本项目以不同海拔牦牛肉为研究对象，采用磷酸化iTRAQ、RT-PCR、免疫印迹、酶联免疫、扫描电镜等技术，揭示了低氧适应下维持牦牛肉能量供需平衡的代谢机制，阐明了宰后不同海拔牦牛肉的AMPK活性调节通路；明确了AMPK调节通路、能量代谢途径、以及肉品质变化的级联调控关系，明晰了AMPK对宰后牦牛肉品质变化的调控途径。主要研究结果如下：1. 高海拔牦牛AMPKα2、HIF-1、GLUT4 mRNA以及蛋白质表达量均高于低海拔牦牛。宰后成熟过程中，高海拔牦牛肉AMPK活性、糖酵解、能量代谢水平、L*值、b*值以及嫩度均高于低海拔牦牛肉，但a*值低于却低于低海拔牦牛肉。2. 牦牛肉宰后，AMPK可直接被AMP、CaMKK以及活化的SIRT1激活，主要体现在AMPKα2的磷酸化。3. 通过iTRAQ蛋白组技术共检测胞质蛋白2333个，发现高海拔牦牛与低海拔牦牛存在差异的蛋白质主要都集中在糖酵解、肌动蛋白连接、线粒体、氧化还原反应、血液循环等方面；涉及的代谢通路主要是肌肉收缩、糖酵解、心脏发育和HIF1信号通路。这些代谢途径均与低氧适应有关，进一步验证上述结果。4. CaCl2处理可通过CaMKKβ级联激活AMPK，进而促进AMPK依赖性糖酵解，加快牦牛肉成熟进程，改善肌肉品质。5. 牦牛肉宰后NO结合sGC产生cGMP，cGMP通过PKG激活PLC并诱导产生IP3，IP3诱导内质网释放Ca2+，使CaMKKβ依赖性AMPK激活。因此，NO-AMPK途径可以加快肌肉糖代谢水平，促进肌糖原分解和pH值降低。6. ROS可通过诱导内质网钙泵功能障碍促进了Ca2+释放，Ca2+激活CaMKKβ进一步使AMPK激活。

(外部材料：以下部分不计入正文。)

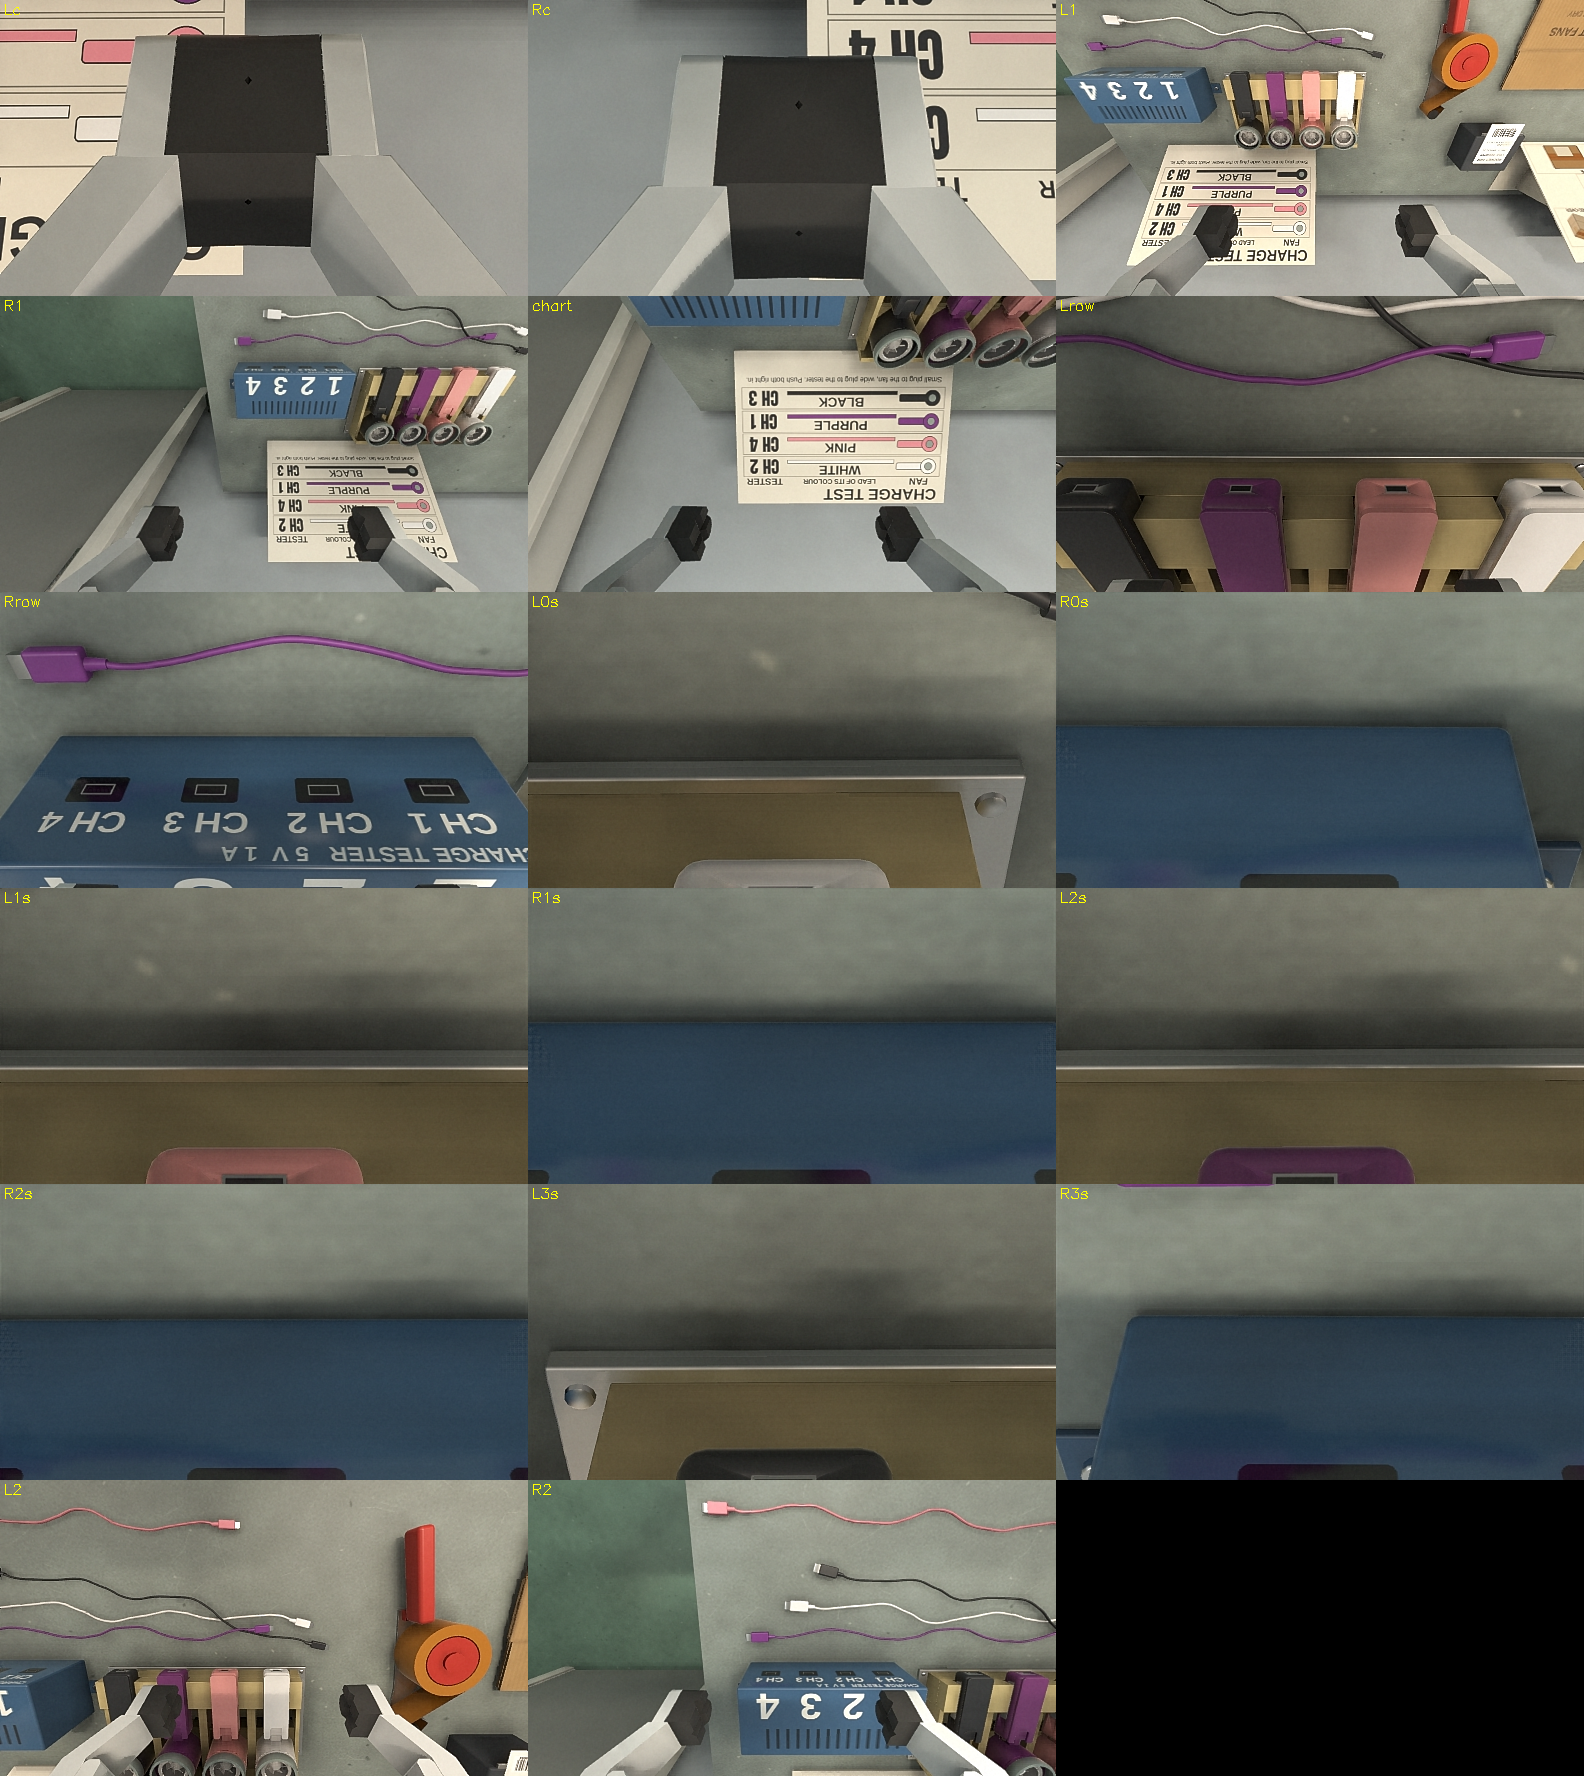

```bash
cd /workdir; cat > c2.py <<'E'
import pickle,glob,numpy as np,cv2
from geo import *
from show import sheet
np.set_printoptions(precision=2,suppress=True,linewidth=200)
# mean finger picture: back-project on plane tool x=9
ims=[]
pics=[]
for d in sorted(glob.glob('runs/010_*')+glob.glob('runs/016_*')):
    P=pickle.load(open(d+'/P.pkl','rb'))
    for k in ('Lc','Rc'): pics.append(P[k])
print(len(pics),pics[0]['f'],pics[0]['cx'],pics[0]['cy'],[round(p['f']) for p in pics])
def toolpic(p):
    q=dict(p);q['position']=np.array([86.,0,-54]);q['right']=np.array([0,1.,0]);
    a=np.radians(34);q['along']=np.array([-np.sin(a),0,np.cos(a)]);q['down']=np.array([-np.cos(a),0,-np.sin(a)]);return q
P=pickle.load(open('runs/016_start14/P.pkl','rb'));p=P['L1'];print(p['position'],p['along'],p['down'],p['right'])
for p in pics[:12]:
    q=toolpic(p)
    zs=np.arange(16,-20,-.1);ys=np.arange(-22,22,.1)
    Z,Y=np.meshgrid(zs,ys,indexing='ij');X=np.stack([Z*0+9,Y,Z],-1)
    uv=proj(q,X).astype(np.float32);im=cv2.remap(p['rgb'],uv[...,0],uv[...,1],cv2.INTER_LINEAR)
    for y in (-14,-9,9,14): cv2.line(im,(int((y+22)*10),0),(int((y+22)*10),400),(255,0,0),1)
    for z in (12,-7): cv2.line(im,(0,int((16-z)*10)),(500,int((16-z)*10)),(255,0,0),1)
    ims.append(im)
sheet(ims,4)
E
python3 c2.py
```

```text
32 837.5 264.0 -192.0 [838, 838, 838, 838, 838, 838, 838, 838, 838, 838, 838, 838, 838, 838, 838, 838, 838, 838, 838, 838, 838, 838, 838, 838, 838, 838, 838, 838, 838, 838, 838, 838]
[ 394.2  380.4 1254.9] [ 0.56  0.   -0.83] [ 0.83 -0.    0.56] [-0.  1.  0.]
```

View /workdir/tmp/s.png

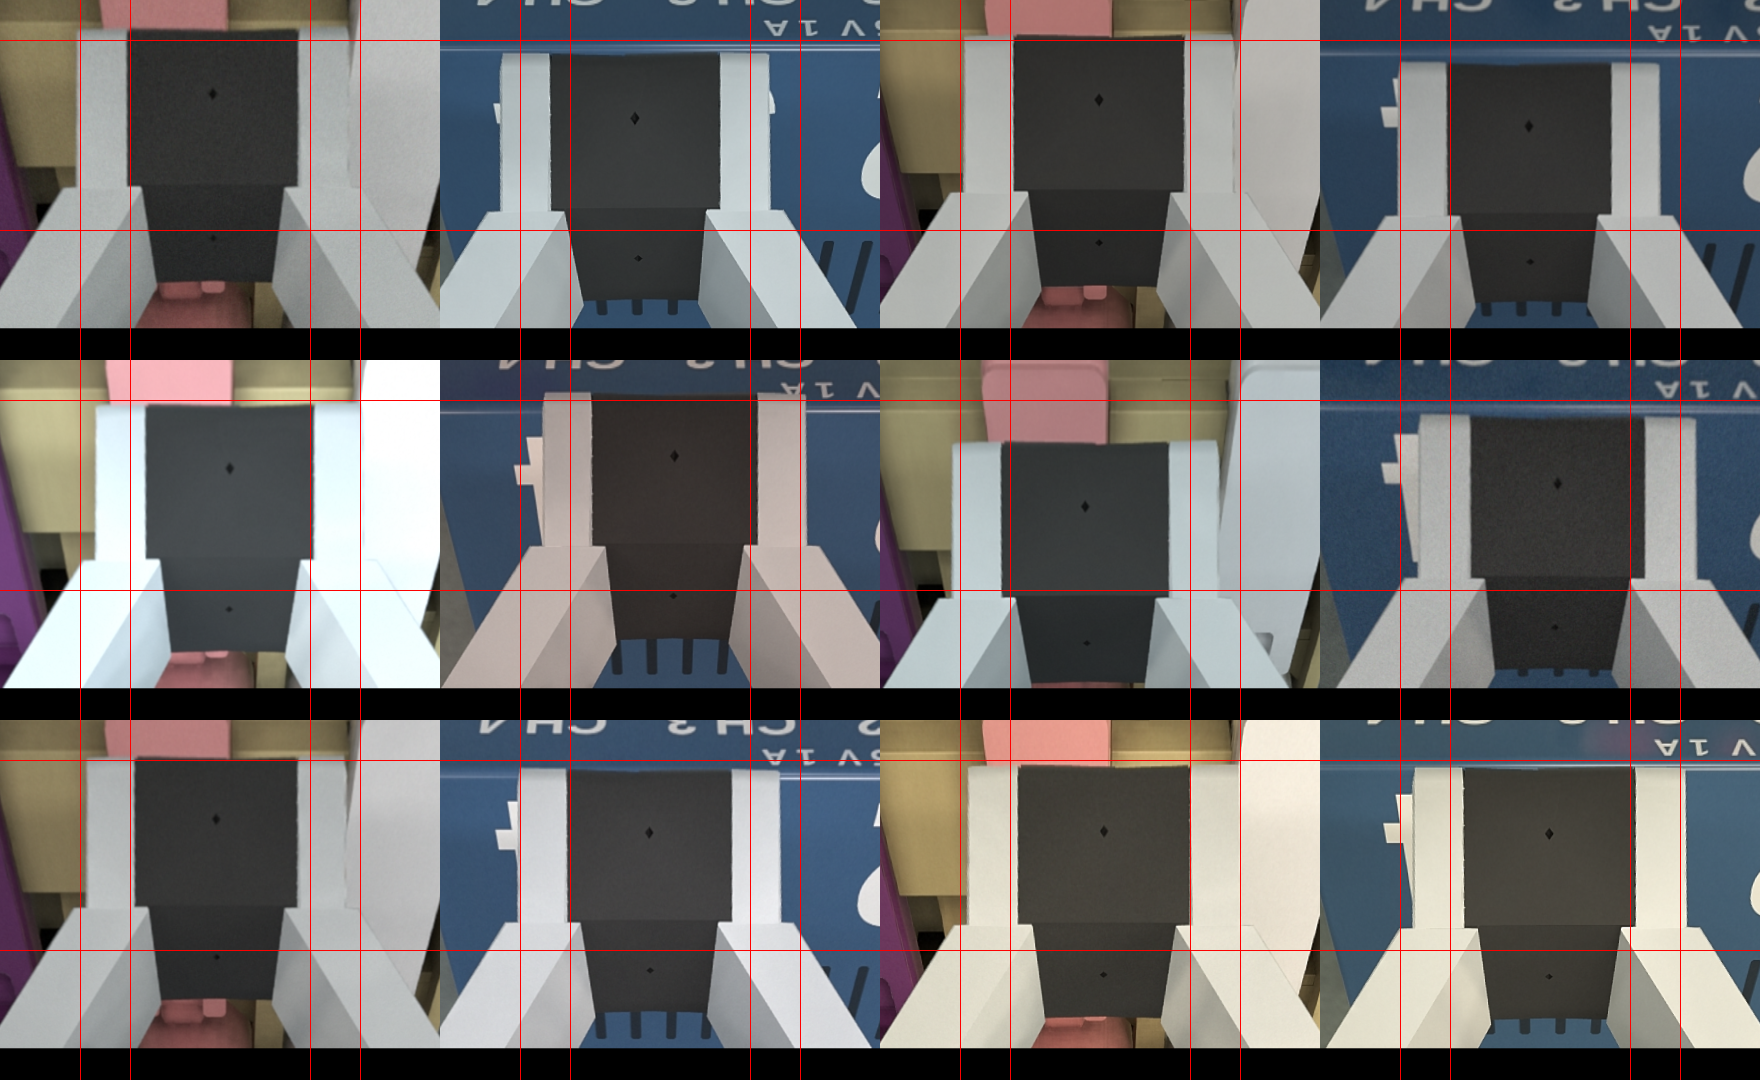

活化的AMPK通过磷酸化增加了PFK、PK活性以以及糖酵解代谢，从而使牦牛肉嫩度得到改善。7. 牦牛肉宰后成熟过程中，活化的AMPK通过诱导细胞质中Bax向线粒体膜易位，导致线粒体膜上Bax/Bcl-2值增加，促进了牦牛肉线粒体膜的通透性增加。这进一步增强了线粒体功能障碍和细胞色素c释放，促进了caspase-3激活和细胞凋亡并且改善了牦牛肉的嫩度。综上，本研究从细胞层面、蛋白质分子层面及牦牛肉品质层面，深入探究了牦牛低氧适应以及AMPK介导牦牛肉能量代谢及肉质变化级联反应机制，为揭示牦牛肉宰后成熟机制提供了新的理论依据。